By now “Helen’s situation” was swallowing up our days. I could still corner her verbally, but that’s like using physical strength against a virus, against falling rain. You can’t imagine the patient fortitude weak people have until you’re shackled to one. You can’t understand how they just absorb all warmth, all happiness, all the moments that beg to be enjoyed with all your heart. The only part of the day I could enjoy was its first minutes, when Helen amassed heat under the sheets, a little animal dirty with sleep, and I took the chance to wrap her in embraces salvaged from our best times together. What can you do when someone sinks so deeply into despondence? Even if you stick your arm into the slippery hollow after them, there’s no guarantee you’ll get it out whole again, the way it was before. How do they remember their former lives in that doleful state? I like to think they still keep some sense of their old relationships, even if the view is as poor as when we look out at the spinning galaxy from Earth: a swarm of points blazing in space.

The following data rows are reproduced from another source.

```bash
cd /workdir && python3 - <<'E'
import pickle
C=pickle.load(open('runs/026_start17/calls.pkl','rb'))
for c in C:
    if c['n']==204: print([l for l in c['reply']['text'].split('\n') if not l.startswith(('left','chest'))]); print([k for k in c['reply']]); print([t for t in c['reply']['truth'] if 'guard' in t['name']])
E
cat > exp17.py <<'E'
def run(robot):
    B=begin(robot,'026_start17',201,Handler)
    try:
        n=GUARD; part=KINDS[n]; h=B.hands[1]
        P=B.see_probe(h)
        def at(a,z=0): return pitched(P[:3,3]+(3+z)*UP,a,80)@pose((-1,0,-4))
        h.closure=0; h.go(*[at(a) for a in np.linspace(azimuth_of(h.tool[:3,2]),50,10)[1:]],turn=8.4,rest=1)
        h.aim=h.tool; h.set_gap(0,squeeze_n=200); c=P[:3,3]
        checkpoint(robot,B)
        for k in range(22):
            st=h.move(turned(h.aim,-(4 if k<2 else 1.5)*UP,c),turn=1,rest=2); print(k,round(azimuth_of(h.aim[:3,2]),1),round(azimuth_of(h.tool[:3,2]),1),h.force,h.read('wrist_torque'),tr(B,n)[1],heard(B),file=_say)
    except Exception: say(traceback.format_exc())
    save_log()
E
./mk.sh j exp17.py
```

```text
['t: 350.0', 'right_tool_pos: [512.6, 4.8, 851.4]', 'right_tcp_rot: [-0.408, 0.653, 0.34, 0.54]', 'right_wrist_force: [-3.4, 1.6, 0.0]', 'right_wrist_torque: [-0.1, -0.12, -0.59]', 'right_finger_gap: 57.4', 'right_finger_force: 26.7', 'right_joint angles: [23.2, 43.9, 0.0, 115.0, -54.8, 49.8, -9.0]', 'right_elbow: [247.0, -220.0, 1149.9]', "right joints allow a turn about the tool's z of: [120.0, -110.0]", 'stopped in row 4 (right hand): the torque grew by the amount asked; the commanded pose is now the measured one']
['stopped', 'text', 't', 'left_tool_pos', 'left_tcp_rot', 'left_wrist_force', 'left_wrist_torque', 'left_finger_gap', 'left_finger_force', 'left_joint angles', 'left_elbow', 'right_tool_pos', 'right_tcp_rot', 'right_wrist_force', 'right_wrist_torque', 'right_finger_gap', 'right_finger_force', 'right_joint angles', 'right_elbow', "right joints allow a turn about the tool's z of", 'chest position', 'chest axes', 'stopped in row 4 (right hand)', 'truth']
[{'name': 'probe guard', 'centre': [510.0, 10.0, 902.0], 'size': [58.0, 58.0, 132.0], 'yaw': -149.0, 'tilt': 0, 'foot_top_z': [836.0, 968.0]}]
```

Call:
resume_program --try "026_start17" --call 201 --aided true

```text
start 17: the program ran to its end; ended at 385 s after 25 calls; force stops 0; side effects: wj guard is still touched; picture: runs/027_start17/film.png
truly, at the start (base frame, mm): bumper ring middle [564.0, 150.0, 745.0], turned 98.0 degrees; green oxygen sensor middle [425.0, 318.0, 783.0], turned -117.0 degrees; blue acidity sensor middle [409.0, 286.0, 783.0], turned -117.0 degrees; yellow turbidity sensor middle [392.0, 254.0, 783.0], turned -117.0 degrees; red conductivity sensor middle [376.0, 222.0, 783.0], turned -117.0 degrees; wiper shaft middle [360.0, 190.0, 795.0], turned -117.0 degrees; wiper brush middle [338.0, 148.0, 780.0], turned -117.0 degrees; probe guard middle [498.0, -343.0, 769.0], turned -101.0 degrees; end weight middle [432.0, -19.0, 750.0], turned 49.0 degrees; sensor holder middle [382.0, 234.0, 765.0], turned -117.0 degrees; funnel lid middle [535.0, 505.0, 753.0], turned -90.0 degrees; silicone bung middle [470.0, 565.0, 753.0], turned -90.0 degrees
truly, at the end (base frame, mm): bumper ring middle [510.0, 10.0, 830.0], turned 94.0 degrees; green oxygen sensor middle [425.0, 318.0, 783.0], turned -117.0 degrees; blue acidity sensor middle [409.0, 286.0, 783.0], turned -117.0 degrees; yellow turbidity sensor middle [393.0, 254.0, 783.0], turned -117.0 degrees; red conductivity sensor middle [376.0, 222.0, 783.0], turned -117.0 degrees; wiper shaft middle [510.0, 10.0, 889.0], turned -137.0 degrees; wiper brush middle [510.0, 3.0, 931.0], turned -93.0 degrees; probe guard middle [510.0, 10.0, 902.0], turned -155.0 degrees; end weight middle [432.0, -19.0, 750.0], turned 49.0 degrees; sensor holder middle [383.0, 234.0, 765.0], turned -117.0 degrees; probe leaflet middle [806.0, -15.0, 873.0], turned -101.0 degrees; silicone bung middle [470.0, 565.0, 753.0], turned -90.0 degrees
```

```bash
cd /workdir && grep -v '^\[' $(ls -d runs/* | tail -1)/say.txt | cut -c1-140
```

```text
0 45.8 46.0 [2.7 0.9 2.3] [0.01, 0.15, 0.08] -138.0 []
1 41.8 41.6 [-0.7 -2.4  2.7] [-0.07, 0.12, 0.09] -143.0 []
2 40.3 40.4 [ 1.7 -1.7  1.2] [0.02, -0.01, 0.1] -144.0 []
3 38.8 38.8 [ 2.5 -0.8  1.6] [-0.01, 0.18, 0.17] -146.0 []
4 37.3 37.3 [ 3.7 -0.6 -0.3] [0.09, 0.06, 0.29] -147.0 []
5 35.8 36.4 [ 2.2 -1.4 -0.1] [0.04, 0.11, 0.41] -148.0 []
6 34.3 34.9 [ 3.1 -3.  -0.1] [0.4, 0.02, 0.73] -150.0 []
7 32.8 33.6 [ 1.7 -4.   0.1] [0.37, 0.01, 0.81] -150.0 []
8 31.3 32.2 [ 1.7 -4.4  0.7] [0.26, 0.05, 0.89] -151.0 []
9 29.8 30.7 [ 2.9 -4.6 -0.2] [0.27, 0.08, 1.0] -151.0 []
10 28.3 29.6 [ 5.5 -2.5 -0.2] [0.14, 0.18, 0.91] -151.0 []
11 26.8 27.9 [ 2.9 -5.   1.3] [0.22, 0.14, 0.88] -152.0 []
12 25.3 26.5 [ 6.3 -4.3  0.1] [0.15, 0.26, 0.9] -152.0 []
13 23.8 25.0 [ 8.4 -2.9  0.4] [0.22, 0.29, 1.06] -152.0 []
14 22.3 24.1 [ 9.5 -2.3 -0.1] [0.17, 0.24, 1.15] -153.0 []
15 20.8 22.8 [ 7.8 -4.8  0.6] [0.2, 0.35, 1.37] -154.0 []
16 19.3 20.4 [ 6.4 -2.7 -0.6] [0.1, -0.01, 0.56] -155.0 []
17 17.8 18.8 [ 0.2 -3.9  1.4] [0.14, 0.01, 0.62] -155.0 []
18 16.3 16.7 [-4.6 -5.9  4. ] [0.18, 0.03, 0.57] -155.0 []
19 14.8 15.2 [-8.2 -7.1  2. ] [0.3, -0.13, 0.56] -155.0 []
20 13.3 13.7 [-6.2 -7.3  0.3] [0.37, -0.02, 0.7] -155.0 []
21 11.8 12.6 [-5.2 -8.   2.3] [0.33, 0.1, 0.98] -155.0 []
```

I’d get up and make myself a coffee. The water for the shower would heat up and I could hear the apartment’s circulation stirring, its metallic veins, pipes, and conduits. I’d shower fearfully, brush my teeth naked and terrified, waiting for Helen’s consciousness to turn on and for the black juices to reconfigure the awareness of her weaknesses: how far she still had to go to get better, the man she lived with, and how little she could expect from him. In the mirror I saw that the discreet veins that irrigated my cheeks had spilled into rosacea. I swear I could hear the sheets squealing when Helen moved. My hands trembled, I couldn’t take three steps without feeling that bitter mass of anxiety climbing up my esophagus.

“John.”

And it could be anything.

I didn’t even seriously think about taking a lover. Outside in the street the salacious parade of pleasing shapes continued, and what happened happened, but I won’t even go so far as to call it an incident. Let’s just say that she had three kids and ten years on me, and an opening so wet I could barely feel anything. Really, the thing was an arrangement between her and her fluids. I chose her because it had been years since I’d kissed a woman that dark. She didn’t take off her bra, and her face barely registered any pleasure. These things happen, but I didn’t feel I had the strength to initiate a real entanglement: the pretending, the duplicity, the phone calls and agreements, the emotional roller coasters, my husband, your wife, the ebb and flow of everyday life, the ebb and flow of feelings about the poor cuckolds, united without knowing each other by an intangible lubricious thread….To promise loyalty to a person with whom you bake yourself in pleasure with a sauce of betrayal, to feel second fiddle and to feel special, indispensable and a nuisance, to go over your e-mail, erase the text messages, jump every time the doorbell rings, provide explanations and hold back information in both directions, evaluate the long-term value of the new interest, rate the worth of what remains of a life together, reach stupid compromises with yourself, with two sets of emotions, survive that instant when you’d get rid of both of them, let the apex of sentimentality pass when you convince yourself that there really is a magical combination of words that would allow both love stories to flourish and be celebrated and welcomed under the blue and indifferent skies, that the two poor women could meet and learn to respect each other. I don’t have the makings of a double agent: my fibs only grow in soils of spontaneity. There must have been a mistake about my date of birth because if anyone is not a Gemini, it’s me. I’m not made for a double life.